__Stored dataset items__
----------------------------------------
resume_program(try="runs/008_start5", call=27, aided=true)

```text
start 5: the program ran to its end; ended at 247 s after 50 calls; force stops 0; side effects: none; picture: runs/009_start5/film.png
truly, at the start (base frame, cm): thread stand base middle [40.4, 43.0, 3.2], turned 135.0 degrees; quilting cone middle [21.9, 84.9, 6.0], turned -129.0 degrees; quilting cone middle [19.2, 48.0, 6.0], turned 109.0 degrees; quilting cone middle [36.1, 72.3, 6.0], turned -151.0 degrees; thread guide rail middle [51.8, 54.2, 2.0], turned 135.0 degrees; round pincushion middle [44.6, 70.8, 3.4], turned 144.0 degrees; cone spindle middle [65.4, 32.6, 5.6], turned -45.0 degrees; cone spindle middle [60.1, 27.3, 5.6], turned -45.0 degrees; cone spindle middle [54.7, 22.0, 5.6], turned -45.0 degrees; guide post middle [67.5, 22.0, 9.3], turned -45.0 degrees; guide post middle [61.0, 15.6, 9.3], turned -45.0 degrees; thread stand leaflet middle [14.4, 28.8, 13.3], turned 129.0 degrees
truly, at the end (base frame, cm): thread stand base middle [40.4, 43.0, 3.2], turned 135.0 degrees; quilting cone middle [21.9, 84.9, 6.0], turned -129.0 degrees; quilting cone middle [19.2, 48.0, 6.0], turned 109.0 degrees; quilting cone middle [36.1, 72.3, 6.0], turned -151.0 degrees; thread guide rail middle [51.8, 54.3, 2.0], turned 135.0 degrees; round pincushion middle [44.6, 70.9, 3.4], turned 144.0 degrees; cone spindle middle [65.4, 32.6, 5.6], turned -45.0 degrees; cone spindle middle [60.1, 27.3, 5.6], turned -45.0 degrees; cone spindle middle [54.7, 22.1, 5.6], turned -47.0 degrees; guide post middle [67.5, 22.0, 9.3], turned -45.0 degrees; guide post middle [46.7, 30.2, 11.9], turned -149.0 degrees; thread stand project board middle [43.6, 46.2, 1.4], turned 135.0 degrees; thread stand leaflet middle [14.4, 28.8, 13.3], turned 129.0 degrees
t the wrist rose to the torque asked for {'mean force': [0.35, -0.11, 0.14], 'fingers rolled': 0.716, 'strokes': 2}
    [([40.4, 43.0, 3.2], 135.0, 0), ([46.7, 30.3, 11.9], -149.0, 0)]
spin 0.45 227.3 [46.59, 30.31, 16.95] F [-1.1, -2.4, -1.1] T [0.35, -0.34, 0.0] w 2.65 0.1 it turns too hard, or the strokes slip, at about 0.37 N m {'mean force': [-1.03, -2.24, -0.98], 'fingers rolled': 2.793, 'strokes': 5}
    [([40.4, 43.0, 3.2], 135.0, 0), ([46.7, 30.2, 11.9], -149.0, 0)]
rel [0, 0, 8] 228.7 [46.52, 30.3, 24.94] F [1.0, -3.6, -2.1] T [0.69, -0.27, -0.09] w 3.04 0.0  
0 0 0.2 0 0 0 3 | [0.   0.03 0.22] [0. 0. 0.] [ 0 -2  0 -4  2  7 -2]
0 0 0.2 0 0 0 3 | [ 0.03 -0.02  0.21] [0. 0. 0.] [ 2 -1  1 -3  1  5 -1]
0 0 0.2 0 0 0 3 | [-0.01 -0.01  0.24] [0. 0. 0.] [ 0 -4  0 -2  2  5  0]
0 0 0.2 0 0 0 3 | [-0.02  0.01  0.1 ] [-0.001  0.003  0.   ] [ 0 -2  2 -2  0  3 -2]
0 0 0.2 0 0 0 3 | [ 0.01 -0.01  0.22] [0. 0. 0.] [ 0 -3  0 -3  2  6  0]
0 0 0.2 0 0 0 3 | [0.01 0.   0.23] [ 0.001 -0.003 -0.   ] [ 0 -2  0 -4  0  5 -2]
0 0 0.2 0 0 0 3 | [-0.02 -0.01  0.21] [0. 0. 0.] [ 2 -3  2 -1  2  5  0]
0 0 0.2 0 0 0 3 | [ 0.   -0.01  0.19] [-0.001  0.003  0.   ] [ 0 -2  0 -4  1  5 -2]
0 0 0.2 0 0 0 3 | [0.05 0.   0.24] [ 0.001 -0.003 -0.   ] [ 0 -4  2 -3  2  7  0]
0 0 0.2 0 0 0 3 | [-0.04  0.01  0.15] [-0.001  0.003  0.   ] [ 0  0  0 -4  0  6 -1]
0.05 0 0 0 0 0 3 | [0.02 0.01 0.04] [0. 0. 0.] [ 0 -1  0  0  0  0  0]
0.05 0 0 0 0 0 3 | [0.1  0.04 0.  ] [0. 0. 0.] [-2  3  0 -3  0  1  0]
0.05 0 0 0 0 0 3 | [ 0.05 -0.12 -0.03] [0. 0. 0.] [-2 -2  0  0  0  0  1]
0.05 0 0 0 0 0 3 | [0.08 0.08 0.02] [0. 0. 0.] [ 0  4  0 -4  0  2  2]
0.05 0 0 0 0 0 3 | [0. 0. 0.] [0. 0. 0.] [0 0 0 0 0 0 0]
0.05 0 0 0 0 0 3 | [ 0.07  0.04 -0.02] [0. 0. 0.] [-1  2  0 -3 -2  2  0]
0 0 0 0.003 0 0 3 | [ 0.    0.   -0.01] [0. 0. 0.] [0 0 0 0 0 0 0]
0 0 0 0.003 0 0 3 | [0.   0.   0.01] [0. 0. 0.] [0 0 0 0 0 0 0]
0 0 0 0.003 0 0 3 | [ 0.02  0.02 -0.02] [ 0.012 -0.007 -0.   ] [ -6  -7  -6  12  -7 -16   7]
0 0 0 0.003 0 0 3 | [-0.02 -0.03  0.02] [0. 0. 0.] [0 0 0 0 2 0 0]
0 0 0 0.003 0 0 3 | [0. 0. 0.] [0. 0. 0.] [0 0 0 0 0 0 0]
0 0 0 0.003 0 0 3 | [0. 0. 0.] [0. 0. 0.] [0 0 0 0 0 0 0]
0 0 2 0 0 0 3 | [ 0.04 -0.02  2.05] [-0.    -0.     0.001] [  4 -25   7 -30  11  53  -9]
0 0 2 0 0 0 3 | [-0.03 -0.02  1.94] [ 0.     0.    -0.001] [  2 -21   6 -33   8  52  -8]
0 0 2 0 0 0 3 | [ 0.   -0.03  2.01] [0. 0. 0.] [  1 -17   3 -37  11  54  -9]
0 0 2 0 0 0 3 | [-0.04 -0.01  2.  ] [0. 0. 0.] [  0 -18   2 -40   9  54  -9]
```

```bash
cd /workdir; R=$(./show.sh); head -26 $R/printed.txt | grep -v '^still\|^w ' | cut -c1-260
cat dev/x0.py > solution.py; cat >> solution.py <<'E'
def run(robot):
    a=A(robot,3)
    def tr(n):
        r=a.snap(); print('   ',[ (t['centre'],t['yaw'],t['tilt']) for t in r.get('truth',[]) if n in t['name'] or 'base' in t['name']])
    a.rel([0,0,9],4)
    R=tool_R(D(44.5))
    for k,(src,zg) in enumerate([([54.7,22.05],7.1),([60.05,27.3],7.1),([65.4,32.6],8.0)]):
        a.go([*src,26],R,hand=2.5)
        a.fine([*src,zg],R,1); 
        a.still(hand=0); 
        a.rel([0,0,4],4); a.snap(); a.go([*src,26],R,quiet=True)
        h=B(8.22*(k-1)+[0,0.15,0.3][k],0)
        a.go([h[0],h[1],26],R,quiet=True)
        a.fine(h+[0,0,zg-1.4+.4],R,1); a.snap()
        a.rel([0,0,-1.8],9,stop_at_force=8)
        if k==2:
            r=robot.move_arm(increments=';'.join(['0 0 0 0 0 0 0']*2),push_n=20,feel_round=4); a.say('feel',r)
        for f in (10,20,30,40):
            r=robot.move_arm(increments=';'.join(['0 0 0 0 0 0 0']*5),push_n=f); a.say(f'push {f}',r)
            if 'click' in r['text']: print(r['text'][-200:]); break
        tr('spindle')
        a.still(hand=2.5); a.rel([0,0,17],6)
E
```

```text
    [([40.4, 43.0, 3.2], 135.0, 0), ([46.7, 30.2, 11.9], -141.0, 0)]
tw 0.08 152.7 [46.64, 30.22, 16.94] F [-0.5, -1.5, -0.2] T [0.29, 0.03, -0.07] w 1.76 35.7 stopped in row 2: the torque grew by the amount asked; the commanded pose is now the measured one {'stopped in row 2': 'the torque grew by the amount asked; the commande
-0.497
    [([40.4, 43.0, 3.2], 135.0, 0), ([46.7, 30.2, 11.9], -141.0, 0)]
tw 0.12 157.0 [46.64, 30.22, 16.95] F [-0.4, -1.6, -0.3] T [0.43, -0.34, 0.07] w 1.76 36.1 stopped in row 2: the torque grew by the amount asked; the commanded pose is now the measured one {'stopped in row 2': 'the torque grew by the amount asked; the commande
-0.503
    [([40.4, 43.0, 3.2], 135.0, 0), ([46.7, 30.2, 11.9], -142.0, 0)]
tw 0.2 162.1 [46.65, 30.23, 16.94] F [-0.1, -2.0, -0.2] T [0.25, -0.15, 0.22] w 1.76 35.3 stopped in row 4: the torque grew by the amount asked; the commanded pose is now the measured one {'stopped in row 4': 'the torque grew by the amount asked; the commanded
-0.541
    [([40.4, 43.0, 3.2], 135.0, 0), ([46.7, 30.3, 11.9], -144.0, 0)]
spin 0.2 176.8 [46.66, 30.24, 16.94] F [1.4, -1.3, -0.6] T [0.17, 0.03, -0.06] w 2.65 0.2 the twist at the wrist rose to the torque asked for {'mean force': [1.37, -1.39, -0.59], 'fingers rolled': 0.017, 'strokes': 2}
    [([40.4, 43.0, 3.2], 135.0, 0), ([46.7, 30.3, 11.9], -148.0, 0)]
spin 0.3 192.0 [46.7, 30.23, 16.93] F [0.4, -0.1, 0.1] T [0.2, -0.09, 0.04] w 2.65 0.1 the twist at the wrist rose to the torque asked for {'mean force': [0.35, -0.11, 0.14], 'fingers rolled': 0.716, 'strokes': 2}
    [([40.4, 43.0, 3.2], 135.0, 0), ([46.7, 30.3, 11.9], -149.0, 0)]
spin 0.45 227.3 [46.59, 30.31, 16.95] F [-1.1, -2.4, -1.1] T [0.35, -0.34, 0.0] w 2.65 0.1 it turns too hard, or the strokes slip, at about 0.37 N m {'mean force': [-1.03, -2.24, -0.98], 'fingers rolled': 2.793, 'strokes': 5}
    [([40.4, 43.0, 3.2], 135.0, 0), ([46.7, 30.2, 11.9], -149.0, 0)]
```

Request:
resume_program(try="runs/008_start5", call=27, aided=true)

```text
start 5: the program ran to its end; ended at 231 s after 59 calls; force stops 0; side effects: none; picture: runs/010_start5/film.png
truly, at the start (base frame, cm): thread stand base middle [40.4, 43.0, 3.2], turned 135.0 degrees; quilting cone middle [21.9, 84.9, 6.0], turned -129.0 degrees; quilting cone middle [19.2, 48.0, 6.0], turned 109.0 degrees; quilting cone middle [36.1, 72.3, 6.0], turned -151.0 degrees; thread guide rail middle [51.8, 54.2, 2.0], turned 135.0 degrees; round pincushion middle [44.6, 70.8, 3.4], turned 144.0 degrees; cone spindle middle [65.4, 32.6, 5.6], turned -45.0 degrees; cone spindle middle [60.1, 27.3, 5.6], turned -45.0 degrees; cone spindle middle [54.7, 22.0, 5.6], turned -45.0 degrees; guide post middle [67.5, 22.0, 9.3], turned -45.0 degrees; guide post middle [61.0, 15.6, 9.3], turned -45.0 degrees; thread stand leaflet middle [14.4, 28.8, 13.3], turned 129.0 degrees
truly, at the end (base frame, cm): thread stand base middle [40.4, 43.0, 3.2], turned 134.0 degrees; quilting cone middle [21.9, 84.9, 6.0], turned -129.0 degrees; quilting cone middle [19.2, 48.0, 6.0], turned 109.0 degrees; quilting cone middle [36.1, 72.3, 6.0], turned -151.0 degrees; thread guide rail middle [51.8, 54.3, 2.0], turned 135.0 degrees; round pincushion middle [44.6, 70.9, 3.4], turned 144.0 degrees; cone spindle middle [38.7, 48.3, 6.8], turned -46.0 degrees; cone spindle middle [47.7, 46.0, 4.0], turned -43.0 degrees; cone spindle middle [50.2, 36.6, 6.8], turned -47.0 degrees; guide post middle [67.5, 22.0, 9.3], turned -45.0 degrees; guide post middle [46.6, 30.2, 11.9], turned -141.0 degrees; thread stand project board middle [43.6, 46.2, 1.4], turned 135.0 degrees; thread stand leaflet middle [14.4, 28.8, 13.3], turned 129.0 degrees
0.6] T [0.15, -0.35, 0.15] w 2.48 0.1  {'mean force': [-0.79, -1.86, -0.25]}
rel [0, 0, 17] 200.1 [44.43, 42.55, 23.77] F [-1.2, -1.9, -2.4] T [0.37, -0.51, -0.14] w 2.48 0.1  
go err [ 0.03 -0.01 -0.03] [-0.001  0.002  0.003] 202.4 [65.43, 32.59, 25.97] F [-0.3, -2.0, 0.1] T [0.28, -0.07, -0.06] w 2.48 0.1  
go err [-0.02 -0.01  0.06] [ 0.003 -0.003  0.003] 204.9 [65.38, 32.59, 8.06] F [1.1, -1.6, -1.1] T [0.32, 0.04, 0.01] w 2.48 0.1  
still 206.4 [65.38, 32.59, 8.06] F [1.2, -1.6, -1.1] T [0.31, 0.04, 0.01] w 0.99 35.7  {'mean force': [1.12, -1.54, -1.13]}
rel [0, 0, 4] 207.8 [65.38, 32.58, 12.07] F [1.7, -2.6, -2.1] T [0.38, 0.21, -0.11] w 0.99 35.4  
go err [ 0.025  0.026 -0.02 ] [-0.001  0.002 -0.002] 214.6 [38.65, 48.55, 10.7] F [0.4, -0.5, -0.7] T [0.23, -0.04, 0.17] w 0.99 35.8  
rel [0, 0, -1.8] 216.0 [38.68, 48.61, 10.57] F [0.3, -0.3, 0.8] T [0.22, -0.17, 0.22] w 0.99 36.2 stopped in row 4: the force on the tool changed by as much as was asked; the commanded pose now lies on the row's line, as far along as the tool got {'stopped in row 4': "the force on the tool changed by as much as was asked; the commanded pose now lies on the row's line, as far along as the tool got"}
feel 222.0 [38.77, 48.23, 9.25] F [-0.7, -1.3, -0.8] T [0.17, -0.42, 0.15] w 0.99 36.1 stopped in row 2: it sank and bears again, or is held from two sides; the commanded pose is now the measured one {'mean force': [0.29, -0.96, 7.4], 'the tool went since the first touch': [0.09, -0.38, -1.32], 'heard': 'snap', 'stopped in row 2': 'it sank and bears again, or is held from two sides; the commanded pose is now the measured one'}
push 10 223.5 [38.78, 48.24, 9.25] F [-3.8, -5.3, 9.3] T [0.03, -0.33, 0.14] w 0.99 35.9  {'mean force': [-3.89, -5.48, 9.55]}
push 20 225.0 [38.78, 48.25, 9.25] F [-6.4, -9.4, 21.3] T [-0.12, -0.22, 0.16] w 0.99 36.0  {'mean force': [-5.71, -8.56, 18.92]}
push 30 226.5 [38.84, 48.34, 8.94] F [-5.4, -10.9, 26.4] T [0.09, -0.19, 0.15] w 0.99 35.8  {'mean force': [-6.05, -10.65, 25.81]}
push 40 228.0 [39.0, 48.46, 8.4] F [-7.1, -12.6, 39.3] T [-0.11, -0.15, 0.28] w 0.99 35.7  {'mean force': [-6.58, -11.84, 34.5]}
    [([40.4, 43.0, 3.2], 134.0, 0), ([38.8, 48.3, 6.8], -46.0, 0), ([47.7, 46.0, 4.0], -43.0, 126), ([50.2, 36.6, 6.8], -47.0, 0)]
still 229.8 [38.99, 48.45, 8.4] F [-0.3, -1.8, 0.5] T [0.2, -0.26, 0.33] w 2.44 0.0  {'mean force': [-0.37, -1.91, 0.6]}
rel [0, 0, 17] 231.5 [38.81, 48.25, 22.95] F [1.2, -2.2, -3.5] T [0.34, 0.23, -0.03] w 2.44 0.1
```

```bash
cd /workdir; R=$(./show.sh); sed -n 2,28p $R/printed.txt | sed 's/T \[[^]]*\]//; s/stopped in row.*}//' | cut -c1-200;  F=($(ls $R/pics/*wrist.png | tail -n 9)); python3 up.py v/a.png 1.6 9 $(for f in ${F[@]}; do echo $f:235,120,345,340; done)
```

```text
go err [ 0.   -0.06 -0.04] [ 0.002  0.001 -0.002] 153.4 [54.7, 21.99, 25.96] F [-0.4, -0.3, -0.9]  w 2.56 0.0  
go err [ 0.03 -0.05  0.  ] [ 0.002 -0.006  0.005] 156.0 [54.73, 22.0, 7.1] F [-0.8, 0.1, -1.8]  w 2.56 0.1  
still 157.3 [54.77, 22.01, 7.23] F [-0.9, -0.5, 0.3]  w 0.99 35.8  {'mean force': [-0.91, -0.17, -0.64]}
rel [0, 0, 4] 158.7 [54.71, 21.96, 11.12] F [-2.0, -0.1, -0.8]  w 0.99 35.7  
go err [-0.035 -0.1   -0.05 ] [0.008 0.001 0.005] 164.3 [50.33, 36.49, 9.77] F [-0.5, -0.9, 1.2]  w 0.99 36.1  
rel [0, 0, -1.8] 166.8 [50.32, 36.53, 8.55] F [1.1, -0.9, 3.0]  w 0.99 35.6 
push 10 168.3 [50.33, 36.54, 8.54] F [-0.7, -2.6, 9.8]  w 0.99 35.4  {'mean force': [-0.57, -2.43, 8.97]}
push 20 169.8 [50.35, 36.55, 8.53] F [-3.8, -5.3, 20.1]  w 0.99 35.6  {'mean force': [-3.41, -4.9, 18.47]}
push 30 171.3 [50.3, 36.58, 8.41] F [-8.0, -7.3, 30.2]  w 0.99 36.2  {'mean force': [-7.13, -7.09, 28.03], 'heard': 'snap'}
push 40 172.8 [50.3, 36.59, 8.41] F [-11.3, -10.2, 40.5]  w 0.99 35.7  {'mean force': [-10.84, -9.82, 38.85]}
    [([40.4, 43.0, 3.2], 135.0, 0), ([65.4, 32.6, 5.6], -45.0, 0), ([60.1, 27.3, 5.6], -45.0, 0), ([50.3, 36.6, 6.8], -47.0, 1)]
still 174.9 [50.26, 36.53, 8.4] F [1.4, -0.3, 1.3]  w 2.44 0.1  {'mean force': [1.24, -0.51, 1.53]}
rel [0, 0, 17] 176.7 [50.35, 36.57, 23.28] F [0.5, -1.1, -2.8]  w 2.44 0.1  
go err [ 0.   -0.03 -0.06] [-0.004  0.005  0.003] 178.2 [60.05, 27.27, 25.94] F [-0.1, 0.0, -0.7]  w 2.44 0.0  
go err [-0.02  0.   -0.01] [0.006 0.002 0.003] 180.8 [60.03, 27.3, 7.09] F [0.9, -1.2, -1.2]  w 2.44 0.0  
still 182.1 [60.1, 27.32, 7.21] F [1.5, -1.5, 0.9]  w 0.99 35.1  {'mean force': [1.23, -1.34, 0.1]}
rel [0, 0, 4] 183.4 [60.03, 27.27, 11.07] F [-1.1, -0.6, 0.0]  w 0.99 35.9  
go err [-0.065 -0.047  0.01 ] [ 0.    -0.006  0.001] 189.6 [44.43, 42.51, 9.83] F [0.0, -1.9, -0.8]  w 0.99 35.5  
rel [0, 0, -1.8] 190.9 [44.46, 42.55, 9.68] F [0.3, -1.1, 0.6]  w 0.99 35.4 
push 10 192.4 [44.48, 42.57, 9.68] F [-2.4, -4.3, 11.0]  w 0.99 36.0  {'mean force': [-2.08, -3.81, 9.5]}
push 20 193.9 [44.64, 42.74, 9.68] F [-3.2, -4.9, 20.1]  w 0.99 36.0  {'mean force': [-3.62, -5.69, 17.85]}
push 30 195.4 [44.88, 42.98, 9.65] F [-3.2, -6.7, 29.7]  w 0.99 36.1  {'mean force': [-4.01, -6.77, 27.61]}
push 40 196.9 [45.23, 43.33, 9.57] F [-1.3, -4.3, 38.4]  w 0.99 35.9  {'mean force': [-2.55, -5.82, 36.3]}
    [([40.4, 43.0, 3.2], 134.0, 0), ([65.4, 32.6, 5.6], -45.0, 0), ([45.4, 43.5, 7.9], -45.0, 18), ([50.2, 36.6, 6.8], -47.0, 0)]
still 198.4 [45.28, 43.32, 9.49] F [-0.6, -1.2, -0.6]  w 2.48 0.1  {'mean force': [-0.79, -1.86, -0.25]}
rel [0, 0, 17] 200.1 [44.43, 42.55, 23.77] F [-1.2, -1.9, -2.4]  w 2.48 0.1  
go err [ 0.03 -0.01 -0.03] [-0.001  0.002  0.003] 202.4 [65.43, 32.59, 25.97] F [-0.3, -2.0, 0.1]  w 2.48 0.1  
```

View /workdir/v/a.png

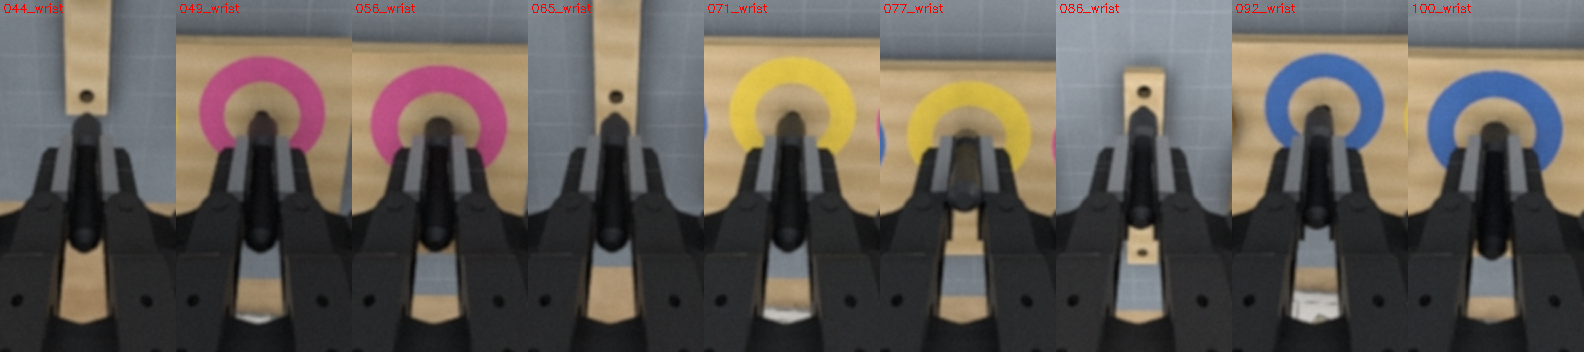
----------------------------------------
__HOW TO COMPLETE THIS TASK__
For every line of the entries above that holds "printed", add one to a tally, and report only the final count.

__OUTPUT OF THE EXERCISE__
2